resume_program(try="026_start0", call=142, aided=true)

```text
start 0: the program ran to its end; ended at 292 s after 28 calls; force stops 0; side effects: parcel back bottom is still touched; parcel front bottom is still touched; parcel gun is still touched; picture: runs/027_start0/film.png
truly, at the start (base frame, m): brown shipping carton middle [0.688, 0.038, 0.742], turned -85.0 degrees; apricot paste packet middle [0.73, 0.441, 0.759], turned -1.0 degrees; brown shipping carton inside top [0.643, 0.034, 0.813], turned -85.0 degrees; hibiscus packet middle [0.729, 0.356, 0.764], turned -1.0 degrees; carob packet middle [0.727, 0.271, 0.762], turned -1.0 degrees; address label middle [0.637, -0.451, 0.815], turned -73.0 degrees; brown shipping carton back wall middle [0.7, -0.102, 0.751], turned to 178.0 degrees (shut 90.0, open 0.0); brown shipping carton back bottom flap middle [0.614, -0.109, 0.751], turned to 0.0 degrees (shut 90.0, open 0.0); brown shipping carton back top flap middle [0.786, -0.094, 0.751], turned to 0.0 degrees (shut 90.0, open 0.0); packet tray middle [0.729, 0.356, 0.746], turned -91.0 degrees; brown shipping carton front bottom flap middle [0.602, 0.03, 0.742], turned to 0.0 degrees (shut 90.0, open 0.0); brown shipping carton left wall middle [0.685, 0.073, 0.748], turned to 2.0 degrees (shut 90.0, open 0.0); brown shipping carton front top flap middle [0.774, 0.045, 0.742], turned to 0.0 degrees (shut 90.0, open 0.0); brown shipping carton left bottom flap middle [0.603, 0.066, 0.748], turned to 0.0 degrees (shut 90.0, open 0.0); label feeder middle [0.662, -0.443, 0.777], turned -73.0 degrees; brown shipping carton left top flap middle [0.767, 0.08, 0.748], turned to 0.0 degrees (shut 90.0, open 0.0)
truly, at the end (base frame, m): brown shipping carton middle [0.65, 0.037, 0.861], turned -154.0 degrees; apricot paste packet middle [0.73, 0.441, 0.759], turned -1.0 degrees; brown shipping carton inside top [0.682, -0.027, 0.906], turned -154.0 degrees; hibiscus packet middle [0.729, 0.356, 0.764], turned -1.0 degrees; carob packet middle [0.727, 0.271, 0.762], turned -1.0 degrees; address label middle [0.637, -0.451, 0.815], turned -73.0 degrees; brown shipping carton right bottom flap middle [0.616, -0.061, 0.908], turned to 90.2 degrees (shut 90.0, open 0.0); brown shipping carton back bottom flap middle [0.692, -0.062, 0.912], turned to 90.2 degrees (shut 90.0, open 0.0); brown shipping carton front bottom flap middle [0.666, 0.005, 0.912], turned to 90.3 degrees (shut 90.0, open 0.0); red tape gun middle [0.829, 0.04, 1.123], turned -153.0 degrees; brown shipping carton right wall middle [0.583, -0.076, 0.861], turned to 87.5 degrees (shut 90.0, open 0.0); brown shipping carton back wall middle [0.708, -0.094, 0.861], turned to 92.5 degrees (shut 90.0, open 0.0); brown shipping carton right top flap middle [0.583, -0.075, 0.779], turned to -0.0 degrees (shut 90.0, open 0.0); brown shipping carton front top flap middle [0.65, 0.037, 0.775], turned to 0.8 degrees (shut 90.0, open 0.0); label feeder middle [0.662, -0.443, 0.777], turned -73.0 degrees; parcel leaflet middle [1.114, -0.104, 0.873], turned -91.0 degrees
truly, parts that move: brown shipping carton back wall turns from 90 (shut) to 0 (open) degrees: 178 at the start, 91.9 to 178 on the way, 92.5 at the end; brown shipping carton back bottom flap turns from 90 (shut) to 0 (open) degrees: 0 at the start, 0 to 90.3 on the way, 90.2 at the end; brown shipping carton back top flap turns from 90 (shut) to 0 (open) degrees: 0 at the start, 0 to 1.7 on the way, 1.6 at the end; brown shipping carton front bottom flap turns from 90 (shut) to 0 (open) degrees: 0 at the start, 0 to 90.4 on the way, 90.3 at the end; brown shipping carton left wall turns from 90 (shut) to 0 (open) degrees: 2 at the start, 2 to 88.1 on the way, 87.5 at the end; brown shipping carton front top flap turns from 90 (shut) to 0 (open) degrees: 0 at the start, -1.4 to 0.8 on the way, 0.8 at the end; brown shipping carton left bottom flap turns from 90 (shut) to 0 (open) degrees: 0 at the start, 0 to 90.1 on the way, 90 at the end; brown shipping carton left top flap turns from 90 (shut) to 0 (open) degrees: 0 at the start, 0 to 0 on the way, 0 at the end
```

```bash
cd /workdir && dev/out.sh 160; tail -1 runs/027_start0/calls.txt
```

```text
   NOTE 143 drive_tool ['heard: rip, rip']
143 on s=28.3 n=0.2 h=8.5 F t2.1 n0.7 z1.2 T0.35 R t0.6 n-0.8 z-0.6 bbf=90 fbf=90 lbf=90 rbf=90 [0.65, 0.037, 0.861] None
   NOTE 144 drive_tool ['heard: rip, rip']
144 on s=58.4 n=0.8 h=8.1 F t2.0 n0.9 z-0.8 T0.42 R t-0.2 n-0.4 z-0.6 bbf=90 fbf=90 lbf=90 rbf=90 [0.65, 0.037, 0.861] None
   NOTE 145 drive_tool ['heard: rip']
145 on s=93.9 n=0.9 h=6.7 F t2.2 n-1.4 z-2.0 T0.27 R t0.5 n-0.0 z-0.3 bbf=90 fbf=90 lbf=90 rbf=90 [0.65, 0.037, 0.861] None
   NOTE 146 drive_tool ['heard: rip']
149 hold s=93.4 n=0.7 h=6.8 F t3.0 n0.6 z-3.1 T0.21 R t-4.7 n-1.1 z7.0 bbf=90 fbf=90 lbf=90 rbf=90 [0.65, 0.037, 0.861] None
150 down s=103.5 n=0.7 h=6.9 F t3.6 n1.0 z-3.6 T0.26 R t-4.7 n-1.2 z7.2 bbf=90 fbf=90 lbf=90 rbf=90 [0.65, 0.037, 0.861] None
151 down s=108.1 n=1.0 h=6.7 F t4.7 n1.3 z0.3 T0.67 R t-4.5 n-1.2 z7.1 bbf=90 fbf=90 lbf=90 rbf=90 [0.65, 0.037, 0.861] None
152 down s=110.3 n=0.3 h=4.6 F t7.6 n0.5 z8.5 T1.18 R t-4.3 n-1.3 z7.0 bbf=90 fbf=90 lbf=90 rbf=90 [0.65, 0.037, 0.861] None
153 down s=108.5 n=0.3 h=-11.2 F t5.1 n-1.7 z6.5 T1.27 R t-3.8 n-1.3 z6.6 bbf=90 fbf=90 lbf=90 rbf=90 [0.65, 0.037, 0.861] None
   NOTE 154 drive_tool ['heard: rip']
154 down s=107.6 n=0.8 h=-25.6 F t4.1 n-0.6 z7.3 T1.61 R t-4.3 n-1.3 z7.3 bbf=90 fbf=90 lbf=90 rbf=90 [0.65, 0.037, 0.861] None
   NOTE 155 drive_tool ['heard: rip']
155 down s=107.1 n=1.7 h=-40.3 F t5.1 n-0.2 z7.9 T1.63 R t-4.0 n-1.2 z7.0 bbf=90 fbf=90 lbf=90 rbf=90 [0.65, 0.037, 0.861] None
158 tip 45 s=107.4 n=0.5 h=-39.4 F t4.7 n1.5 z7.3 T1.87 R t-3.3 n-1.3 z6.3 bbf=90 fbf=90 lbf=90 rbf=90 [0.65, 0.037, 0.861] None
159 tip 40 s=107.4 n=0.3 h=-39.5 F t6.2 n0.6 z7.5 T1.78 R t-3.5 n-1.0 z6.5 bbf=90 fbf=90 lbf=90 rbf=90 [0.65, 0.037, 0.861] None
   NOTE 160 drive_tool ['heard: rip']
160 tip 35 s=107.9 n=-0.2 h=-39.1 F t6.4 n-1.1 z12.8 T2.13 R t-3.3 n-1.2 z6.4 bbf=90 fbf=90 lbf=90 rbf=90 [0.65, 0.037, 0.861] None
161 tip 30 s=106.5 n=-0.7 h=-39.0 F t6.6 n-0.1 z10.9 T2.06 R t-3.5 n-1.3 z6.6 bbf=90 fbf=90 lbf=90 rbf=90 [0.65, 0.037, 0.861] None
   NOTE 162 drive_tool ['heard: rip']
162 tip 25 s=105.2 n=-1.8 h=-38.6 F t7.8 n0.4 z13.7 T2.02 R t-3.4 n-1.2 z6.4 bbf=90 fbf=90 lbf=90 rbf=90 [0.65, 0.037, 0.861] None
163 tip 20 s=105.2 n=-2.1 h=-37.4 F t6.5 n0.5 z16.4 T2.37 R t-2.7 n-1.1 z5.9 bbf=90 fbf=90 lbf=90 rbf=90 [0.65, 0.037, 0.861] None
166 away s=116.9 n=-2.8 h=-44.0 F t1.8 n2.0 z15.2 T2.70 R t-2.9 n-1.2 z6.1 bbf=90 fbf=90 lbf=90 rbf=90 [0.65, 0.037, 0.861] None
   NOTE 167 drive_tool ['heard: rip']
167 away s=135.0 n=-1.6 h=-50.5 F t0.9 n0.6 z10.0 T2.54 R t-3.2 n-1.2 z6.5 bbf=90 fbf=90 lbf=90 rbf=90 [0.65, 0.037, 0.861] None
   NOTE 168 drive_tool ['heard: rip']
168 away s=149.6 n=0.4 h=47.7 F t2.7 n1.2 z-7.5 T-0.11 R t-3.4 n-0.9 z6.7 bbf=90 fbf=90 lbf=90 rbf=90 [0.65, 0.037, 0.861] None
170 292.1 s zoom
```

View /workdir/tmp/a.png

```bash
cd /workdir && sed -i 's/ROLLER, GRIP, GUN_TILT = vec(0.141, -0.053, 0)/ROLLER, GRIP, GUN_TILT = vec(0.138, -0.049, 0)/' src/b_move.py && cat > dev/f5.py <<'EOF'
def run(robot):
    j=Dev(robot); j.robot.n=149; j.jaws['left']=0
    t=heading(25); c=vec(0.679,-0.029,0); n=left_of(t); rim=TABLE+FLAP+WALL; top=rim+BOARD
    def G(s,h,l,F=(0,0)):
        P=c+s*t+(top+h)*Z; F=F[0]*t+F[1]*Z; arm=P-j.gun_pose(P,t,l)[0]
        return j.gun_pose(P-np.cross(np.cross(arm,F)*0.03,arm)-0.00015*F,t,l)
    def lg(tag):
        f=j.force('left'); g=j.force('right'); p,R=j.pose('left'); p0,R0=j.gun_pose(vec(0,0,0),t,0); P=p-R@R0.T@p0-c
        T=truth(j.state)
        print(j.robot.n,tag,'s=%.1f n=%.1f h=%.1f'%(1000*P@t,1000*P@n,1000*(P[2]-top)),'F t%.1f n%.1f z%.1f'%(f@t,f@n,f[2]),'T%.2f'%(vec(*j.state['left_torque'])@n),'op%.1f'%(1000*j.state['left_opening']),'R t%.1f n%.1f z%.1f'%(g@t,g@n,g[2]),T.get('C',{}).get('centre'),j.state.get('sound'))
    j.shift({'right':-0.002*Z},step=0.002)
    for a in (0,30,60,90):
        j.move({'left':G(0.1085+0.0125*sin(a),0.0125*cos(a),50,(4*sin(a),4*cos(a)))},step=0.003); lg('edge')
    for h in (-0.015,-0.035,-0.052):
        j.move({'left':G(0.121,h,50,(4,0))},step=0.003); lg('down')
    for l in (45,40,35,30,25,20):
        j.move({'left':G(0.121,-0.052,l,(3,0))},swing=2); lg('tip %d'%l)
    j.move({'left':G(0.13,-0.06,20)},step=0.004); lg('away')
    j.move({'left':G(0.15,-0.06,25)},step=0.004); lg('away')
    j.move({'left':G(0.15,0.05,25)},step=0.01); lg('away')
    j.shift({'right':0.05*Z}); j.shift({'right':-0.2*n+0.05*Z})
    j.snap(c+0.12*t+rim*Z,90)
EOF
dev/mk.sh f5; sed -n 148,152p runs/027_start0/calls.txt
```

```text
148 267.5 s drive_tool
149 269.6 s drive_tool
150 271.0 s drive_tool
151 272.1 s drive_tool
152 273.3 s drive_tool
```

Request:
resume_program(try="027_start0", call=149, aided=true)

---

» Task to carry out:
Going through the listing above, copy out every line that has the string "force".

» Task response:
start 0: the program ran to its end; ended at 292 s after 28 calls; force stops 0; side effects: parcel back bottom is still touched; parcel front bottom is still touched; parcel gun is still touched; picture: runs/027_start0/film.png
        f=j.force('left'); g=j.force('right'); p,R=j.pose('left'); p0,R0=j.gun_pose(vec(0,0,0),t,0); P=p-R@R0.T@p0-c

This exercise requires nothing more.